Rising cotton prices and an improving supply and demand picture will not be enough to encourage producers to keep all of their cropland in cotton this spring. Instead, cotton producers are expected to slash 2013 acreage.
According to the National Cotton Council’s annual survey, as of January 1, U.S. cotton producers planned to plant 9.01 million acres of cotton this spring, a 26.8 percent drop from 2012 acreage.
The survey was taken before cotton prices staged a 10% price advance, which means actual acres could increase somewhat, says John Robinson, agricultural economist at Texas A&M University. He expects actual planted acreage to be higher at 9.3 million to 9.4 million acres if drought conditions persist in Texas and Oklahoma.
"Cotton prices need to rise a lot further before producers in the Mid-South can justify planting cotton rather than corn and soybeans," says Robinson. December futures would need to be in the mid-90-cent range for Mid-South producers to choose cotton over corn or soybeans.
However, for producers in Texas, where it is much drier, cotton prices in the mid-80-cent range will encourage cotton acreage. Robinson expects new-crop cotton prices (December futures) to range between about 70 and 97 cents per pound.

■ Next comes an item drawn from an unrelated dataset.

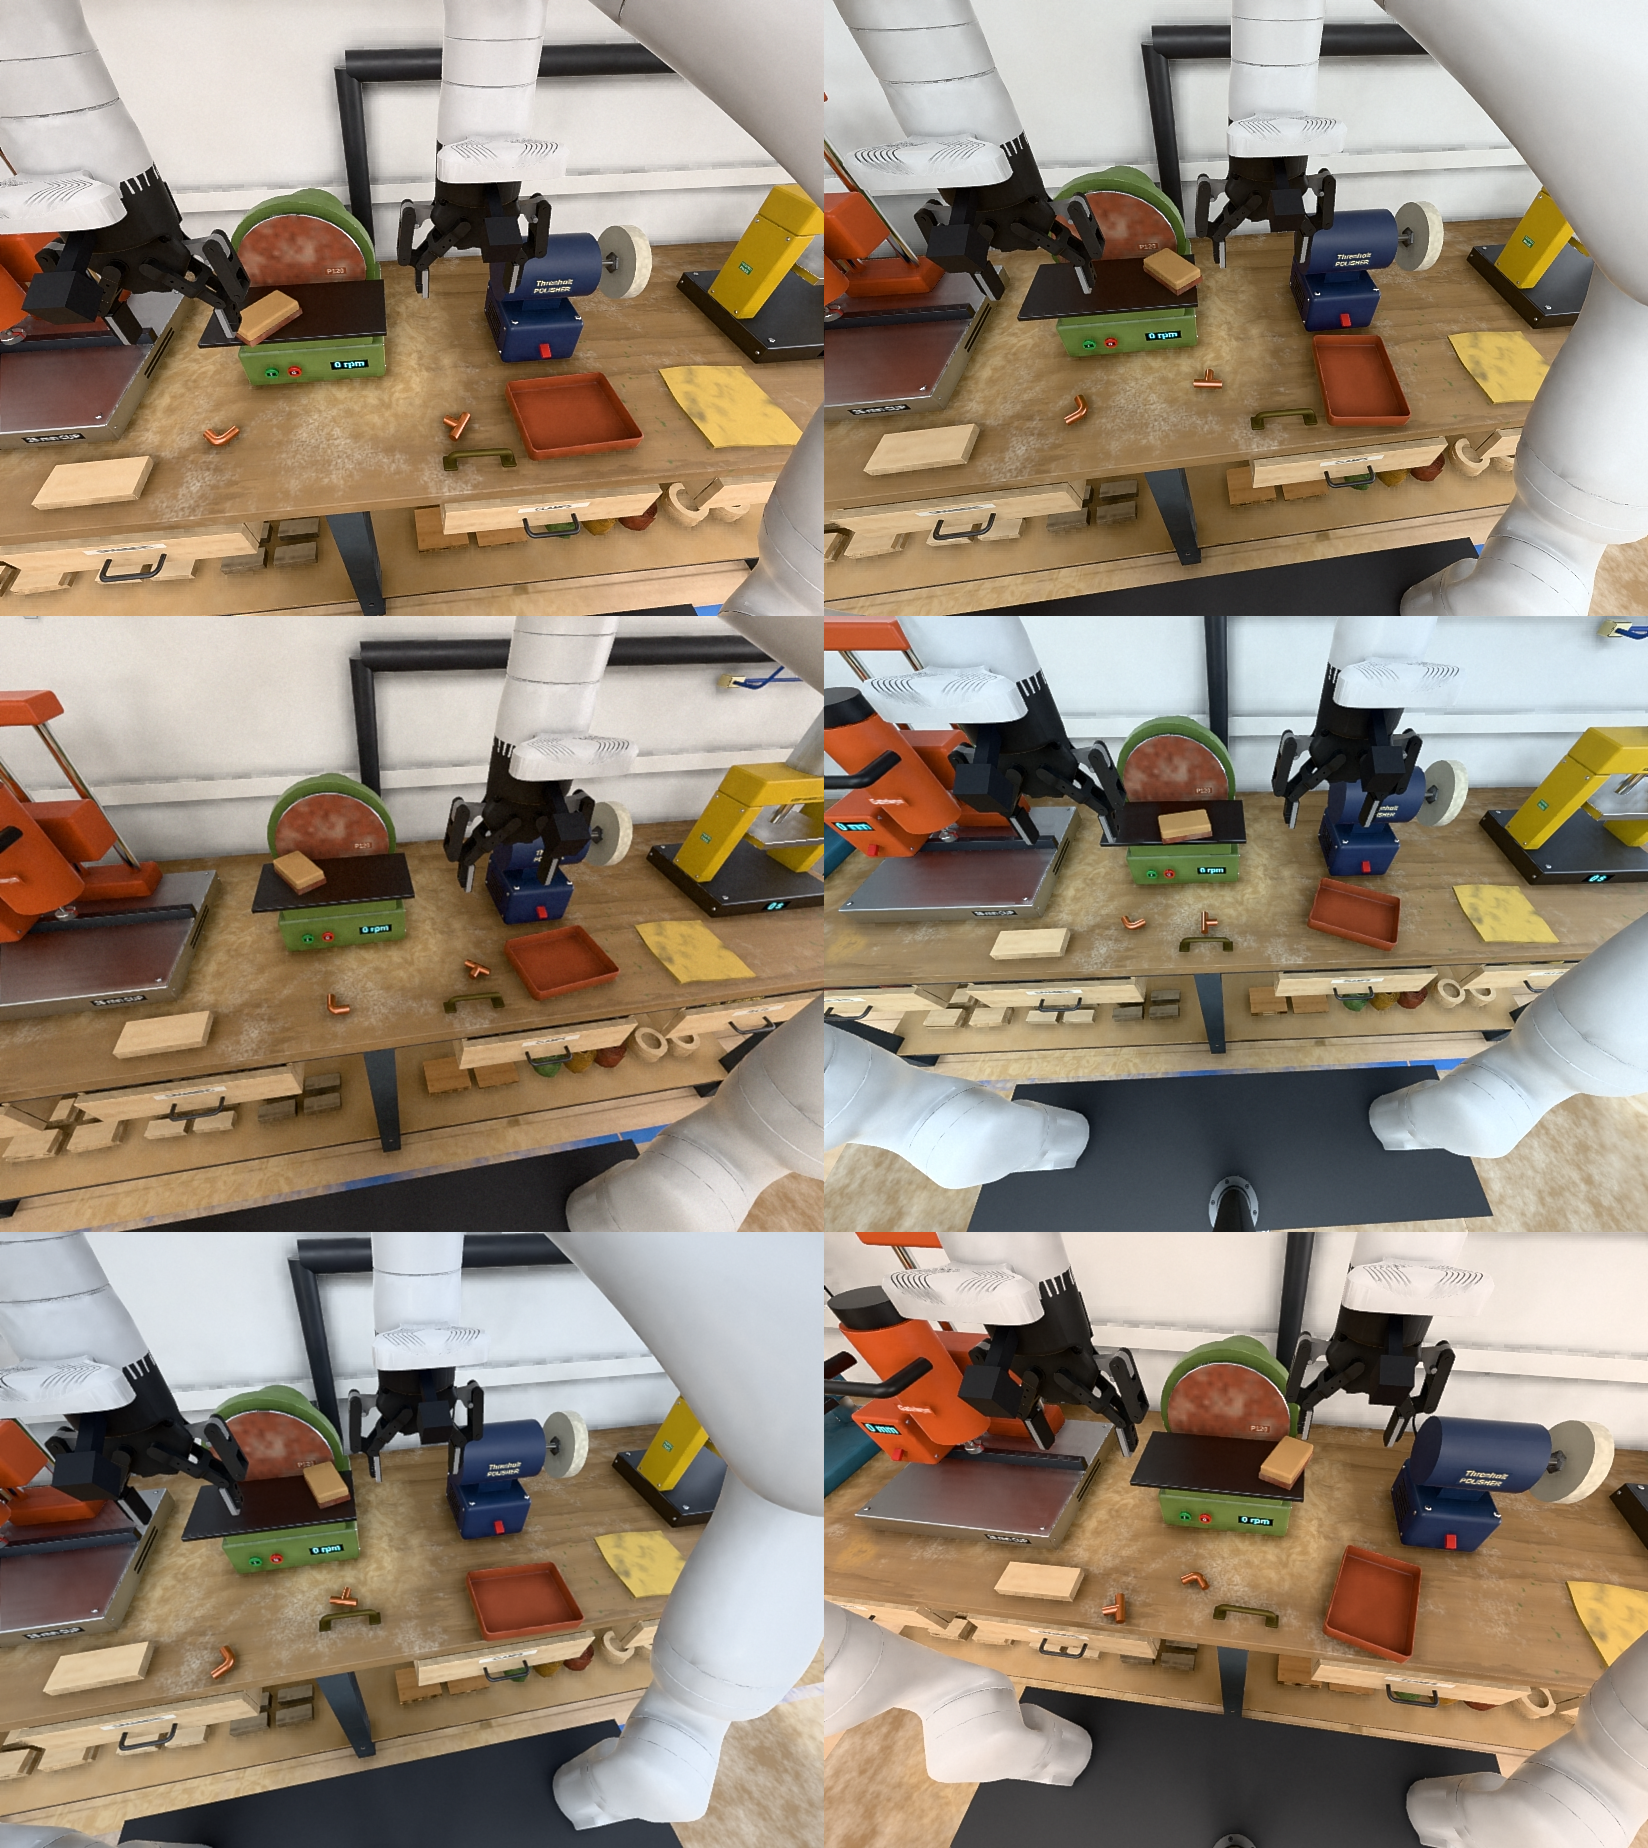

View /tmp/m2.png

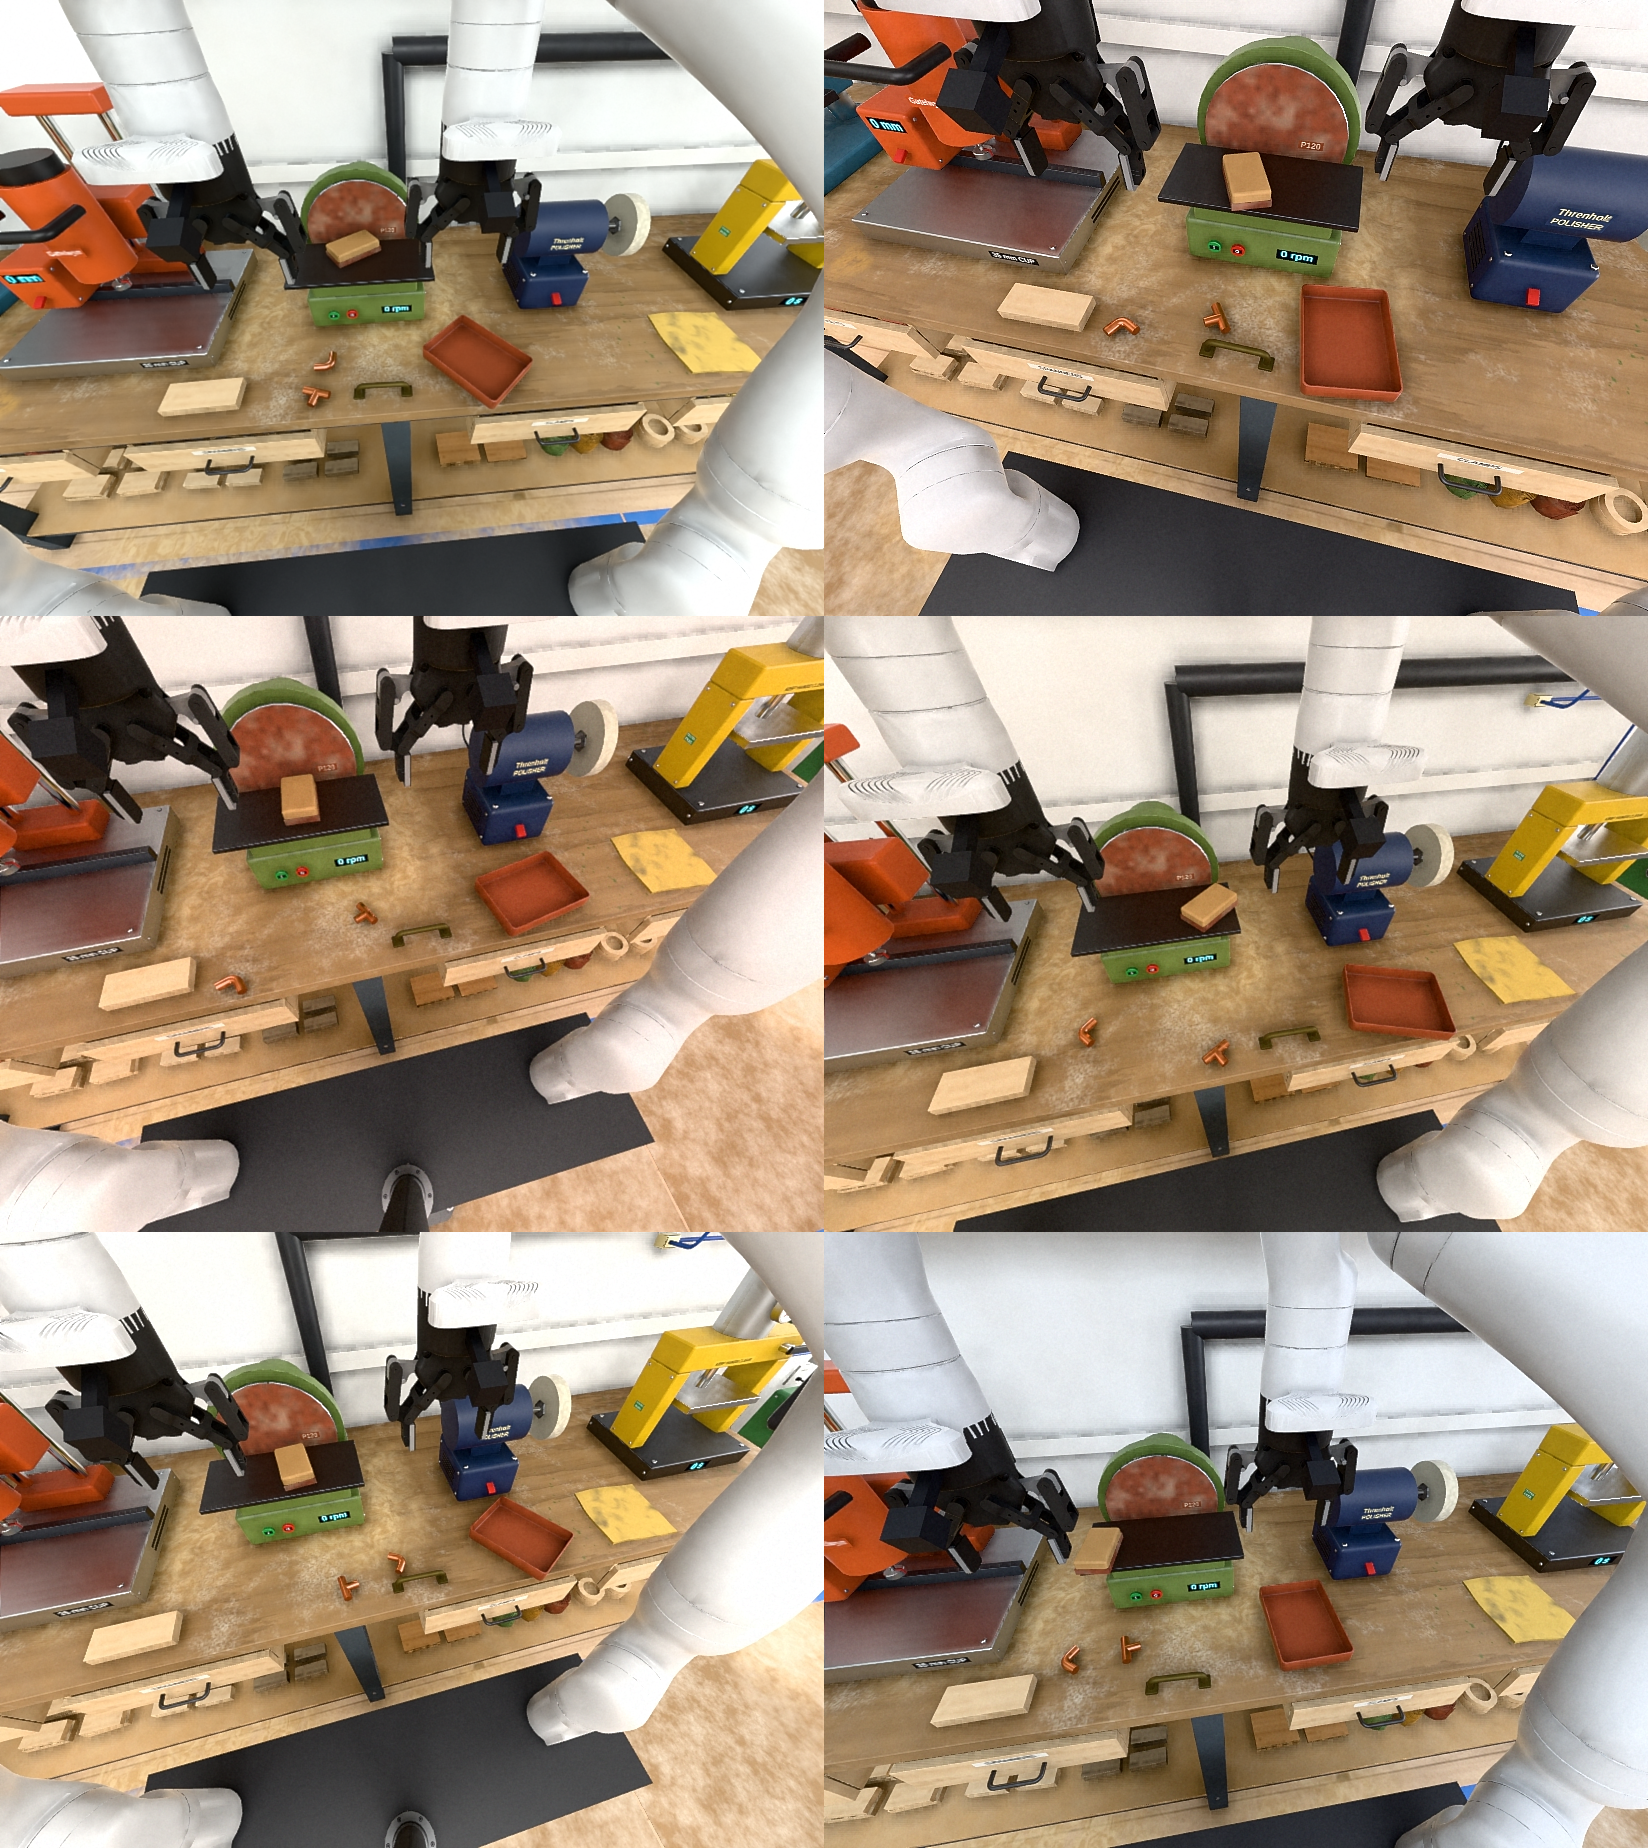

USDA is becoming more bullish on cotton. According to the department’s latest World Agricultural Supply and Demand Estimates (WASDE), USDA expects 2012-13 exports to pick up, which could help to lower ending stocks to 4.5 million bales. USDA estimates the marketing-year average price received by producers at 69-73 cents per pound, an increase of 3 cents on the low end and 2 cents on the high end of the range.
USDA left U.S. cotton production and domestic mill use unchanged but raised exports slightly to 12.5 million bales, due mainly to more buying activity from China.
China’s Cotton Hoard
China continues to build its cotton supplies both through increased production and imports. USDA increased China’s projected imports by 1.5 million bales to 14 million bales but left world ending stocks virtually unchanged at 81.9 million bales. However, the department also raised China’s projected ending stocks by 2 million bales to 42.6 million. That means China now holds an estimated 52 percent of world’s cotton stocks—most of it owned by the government.
China produces about 32 million bales of cotton and uses about 37 million bales each year, says Robinson. Thus, China holds more than eight times its annual deficit of 5 million bales of cotton.
The market distortion caused by China’s huge stocks worries Robinson and others. "China is a wild card and a risk—mostly to the downside," Robinson says. In January China started to trickle out some of its cotton reserves, but the amount was low enough that the market impact was minimal.
"China is keeping acres in cotton," Robinson adds. "Without the high cotton support price in China, growers would plant other crops." If China’s policy on cotton shifts, the impact could be felt not only in the world cotton market but also in the corn and soybean markets if Chinese growers shift to those crops.